En charge de la natation synchronisée à la Fédération Française de Natation, Sylvie Neuville dresse le bilan des Jeux de Rio, de la saison olympique et des quatre années qui viennent de s’écouler. Un état des lieux lucide et objectif qui n’élude aucun sujet, à commencer par le renouvellement générationnel qui est sur le point de s’opérer en équipe de France. Entretien.
Sylvie, quel bilan sportif tires-tu des Jeux de Rio ?

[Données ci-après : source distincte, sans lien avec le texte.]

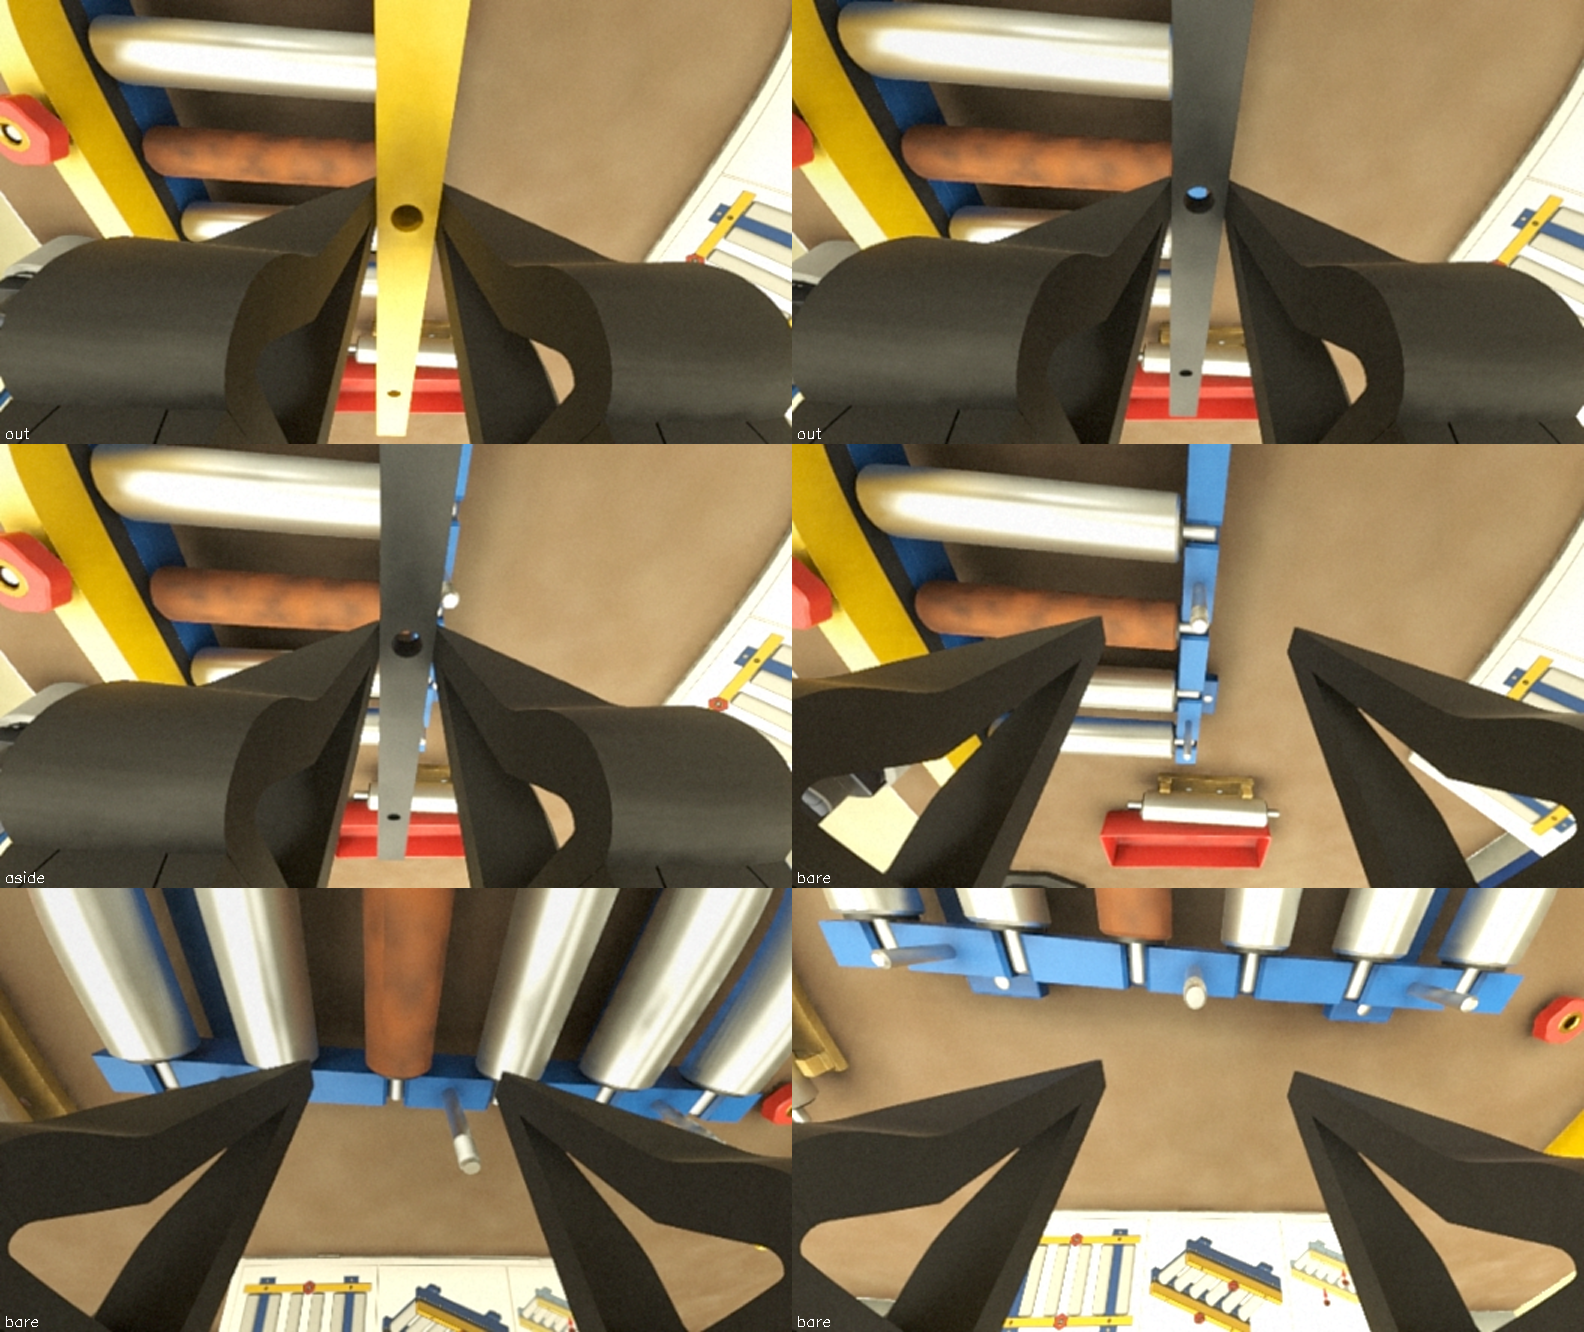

C’est très satisfaisant pour la natation synchronisée française. Depuis 2004 aux Jeux Olympiques d’Athènes, nous n’avions pas réussi à placer des nageuses dans les huit premières places. Cela démontre une réelle progression. Laura Augé et Margaux Chrétien, entraînées par Julie Fabre, ont réalisé une belle performance, les chorégraphies étaient de qualité et les athlètes ont démontré leurs capacités à tenir la pression en réalisant des duos forts techniquement, mais aussi impressionnants d’énergie. Laura et Margaux possèdent, en outre, un vrai charisme, le public ne s’y est pas trompé et bien sûr les juges non plus en leur octroyant un score de plus de 87 points en finale du duo libre.
Aussi historique soit-elle, Laura et Margaux pouvaient-elles espérer mieux qu’une huitième place ?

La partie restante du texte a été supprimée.